Structured settlements gained popularity in the 1980s after the U.S. Congress passed the Periodic Payment Settlement Act of 1982. The Act served as the federal government’s buy-in with the earlier IRS ruling and extended restrictions to the state governments, barring them from taxing structured settlement income from personal injury cases.
By 1985, the National Structured Settlements Trade Association was formed to preserve and promote structured settlements to injury claimants through education and advocacy.
Over a decade later, the Small Business Job Protection Act of 1996 set limitations on the types of personal damage cases eligible to receive tax benefits. As a result, only damages from “personal physical injuries or physical sickness” can exclude payments from gross income. Payments from punitive damages were no longer eligible for tax exclusions.
Today, structured settlements remain a trusted source of financial security, with an estimated $10 billion in annual payments issued to over 30,000 recipients.
Read More: Structured Settlement Protection Acts
Frequently Asked Questions About Structured Settlements
An alternative to a lump-sum payout, structured settlements are periodic payments typically made to a plaintiff who wins or settles a personal injury lawsuit. Instead of receiving a lump sum of money for damages, the defendant makes a series of scheduled payments to the plaintiff over time. The result of receiving a structured settlement is increased financial security for the plaintiff and assistance to pay for medical bills or other necessities.

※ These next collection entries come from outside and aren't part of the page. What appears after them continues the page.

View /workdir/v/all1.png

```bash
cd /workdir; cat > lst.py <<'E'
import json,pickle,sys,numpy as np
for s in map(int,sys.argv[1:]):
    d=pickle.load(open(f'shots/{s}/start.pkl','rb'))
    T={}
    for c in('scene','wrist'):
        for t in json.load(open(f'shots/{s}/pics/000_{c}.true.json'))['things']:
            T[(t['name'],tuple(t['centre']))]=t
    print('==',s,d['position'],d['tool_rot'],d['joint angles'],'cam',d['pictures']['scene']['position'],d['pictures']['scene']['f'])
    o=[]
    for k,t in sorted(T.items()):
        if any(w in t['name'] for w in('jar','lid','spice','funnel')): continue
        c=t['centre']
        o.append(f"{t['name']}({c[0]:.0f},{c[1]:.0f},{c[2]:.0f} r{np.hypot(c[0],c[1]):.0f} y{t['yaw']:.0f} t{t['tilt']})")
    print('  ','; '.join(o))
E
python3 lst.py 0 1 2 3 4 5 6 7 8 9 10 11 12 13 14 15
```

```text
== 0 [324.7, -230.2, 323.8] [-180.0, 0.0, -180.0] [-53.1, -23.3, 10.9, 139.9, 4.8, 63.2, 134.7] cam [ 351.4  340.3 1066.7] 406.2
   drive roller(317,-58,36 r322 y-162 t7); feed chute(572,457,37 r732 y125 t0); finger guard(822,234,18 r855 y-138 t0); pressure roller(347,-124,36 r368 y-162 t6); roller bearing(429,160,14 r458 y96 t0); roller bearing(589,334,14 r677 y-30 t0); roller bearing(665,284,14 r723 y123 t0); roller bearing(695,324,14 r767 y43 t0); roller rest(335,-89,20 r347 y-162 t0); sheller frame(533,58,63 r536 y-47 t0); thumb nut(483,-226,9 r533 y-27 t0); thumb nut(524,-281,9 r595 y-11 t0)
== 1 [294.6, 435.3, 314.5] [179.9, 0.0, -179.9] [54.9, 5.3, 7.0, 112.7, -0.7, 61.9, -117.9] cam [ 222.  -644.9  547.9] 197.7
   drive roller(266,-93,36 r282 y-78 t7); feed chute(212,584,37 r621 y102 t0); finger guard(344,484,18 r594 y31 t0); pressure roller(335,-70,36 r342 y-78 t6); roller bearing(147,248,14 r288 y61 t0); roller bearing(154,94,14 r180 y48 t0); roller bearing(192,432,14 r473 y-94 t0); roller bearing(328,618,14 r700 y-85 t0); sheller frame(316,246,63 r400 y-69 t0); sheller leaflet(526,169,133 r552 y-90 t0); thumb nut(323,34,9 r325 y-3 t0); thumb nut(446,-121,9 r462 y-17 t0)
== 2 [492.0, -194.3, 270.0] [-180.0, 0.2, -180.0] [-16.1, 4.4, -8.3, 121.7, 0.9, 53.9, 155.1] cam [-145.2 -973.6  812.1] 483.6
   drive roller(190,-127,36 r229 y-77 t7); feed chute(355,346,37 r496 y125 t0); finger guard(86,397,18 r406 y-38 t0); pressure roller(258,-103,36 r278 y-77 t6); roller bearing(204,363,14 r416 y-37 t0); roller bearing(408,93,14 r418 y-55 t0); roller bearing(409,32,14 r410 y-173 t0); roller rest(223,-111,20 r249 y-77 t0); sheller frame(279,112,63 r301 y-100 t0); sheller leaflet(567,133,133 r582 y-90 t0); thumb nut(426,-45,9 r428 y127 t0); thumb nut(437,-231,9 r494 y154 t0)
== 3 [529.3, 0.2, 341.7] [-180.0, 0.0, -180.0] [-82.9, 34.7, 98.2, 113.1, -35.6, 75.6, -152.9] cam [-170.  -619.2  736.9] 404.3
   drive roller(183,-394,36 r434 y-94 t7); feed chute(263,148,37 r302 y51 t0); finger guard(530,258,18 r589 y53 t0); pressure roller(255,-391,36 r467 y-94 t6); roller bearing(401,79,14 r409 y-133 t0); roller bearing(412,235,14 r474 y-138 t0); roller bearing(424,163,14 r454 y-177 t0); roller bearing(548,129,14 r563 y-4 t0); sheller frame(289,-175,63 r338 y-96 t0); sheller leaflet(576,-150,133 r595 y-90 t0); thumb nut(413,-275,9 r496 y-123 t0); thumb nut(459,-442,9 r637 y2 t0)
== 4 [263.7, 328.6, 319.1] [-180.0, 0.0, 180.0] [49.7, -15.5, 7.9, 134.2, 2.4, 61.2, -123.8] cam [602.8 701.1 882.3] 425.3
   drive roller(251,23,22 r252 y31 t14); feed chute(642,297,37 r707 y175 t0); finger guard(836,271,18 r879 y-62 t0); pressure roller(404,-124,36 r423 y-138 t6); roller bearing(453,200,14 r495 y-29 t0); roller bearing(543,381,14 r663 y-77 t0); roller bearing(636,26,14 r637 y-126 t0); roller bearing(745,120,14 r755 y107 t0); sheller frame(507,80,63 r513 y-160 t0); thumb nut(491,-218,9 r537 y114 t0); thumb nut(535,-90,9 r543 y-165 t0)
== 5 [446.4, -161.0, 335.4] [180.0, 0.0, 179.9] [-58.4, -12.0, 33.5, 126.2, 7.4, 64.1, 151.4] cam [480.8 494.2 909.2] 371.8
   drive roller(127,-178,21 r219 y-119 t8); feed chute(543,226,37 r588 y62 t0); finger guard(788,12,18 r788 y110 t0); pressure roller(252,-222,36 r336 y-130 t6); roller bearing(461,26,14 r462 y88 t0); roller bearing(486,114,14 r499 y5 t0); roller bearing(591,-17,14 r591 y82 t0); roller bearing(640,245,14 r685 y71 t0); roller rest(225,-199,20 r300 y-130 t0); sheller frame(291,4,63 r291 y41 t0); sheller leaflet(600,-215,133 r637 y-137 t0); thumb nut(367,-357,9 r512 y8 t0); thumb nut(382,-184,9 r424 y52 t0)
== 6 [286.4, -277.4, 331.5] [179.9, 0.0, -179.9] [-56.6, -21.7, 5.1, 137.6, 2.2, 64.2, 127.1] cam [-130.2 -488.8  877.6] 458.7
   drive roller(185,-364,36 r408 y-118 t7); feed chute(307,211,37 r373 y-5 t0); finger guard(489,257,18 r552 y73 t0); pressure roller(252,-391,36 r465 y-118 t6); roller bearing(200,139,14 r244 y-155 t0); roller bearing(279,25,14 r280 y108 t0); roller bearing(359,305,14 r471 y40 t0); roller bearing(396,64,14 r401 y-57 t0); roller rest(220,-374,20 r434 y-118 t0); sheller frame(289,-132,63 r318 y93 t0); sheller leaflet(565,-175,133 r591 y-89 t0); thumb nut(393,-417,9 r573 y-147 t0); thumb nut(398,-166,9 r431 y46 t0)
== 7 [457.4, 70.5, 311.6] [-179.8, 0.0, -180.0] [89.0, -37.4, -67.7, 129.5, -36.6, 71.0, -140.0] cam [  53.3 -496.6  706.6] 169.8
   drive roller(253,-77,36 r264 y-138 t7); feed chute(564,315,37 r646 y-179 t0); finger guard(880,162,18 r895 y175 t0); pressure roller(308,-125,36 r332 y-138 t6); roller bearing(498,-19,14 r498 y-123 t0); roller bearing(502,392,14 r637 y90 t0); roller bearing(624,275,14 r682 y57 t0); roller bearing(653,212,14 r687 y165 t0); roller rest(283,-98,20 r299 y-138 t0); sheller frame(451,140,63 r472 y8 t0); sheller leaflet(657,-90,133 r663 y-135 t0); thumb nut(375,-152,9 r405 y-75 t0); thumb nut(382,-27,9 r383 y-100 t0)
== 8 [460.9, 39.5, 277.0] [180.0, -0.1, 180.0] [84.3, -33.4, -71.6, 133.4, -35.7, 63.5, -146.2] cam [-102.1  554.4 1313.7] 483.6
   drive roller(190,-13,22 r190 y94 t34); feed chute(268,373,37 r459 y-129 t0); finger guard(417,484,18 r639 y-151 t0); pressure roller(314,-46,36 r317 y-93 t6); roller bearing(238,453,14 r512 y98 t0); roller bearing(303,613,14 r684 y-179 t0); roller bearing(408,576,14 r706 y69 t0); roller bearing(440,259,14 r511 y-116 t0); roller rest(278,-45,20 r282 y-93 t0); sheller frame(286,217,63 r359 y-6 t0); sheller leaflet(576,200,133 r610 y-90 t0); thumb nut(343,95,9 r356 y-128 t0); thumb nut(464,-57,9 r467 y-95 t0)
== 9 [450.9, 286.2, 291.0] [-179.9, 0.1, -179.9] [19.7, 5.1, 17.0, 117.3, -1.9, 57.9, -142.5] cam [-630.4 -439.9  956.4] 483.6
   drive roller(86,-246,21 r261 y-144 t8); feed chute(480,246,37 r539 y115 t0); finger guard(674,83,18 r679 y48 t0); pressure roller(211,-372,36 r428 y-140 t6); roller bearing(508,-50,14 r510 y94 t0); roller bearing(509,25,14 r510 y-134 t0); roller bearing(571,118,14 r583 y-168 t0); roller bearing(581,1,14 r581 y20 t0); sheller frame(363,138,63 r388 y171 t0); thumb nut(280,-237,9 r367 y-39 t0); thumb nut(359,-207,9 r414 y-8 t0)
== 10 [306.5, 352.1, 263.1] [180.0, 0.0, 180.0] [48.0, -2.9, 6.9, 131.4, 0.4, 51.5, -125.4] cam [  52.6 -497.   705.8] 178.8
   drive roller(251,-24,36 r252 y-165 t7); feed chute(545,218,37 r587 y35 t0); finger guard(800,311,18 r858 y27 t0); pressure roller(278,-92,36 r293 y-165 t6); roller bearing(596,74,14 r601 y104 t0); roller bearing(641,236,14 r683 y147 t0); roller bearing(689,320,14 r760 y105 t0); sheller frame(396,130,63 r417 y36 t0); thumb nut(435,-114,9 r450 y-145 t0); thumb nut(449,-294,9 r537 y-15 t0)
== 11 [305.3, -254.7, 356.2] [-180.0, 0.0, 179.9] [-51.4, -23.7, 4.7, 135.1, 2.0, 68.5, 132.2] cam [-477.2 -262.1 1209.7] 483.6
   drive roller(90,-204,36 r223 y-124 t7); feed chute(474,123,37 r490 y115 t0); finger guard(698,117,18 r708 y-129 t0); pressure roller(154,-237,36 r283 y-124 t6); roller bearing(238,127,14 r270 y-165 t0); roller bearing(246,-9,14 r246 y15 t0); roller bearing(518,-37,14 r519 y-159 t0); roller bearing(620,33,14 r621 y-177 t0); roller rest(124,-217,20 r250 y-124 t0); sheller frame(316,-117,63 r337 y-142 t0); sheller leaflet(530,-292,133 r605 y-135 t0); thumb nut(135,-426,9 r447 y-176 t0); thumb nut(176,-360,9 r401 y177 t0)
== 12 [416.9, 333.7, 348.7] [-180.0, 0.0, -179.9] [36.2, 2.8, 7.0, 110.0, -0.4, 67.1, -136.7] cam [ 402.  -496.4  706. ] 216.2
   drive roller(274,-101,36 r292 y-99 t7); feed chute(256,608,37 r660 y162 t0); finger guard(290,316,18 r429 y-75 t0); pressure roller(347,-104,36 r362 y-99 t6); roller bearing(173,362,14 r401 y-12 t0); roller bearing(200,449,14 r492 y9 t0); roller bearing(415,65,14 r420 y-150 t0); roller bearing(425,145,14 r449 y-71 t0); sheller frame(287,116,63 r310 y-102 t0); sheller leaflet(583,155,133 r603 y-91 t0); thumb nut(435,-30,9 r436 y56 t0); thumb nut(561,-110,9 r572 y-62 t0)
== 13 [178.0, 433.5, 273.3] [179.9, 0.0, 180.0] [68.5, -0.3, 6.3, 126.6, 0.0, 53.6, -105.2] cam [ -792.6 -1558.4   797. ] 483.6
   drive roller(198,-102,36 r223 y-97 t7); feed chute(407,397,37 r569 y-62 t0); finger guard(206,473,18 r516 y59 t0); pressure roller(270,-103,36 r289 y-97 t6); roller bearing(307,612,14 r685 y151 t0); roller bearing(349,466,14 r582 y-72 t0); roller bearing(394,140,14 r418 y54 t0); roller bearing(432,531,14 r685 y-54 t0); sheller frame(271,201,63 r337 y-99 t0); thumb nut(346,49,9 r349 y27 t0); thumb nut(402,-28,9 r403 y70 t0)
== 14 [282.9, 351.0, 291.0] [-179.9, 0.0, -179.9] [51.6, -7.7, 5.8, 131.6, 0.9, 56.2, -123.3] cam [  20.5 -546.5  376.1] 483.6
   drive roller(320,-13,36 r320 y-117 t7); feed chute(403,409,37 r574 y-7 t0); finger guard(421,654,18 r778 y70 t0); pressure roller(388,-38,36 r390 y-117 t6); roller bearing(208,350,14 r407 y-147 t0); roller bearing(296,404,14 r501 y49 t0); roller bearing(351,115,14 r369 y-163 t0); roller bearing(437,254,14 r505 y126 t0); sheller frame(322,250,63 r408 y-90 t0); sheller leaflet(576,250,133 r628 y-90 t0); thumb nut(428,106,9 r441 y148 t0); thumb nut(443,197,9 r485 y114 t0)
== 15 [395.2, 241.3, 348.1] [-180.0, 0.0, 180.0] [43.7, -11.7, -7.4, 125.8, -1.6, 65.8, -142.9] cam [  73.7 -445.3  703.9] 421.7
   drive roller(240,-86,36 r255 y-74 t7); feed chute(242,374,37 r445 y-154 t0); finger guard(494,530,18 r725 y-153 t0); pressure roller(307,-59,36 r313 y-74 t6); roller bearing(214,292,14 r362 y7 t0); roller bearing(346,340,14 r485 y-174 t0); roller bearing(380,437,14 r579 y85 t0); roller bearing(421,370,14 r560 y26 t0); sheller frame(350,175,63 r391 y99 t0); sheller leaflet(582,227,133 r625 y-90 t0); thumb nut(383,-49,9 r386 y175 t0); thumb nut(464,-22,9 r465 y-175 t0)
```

A structured settlement follows a court process, and it is a stream of payments determined through negotiations between a plaintiff and a defendant. An annuity is a financial product that guarantees regular payments over time from an insurance company. Contrary to a structured settlement, an annuity itself does not require litigation.
You can sell your structured settlement payments to a reputable factoring company, otherwise known as a purchasing company. It is important to do your research and compare quotes from multiple trustworthy settlement buyers.
Selling a structured settlement is not a dollar-for-dollar exchange. The purchasing company will charge a discount rate, which typically ranges between 9% and 18% of the settlement’s worth. You can calculate the present value — or the cash value if you sell your future payments — if you know the discount rate, the dollar amount of each payment and the number of payments you wish to sell.
Structured settlements don’t come with the tax implications of lump-sum payments. If you invest the money from your lump-sum settlement, you have to pay taxes on the interest, dividends and capital gains you earn. But payments from your structured settlement and the interest it earns are free of state and federal taxes.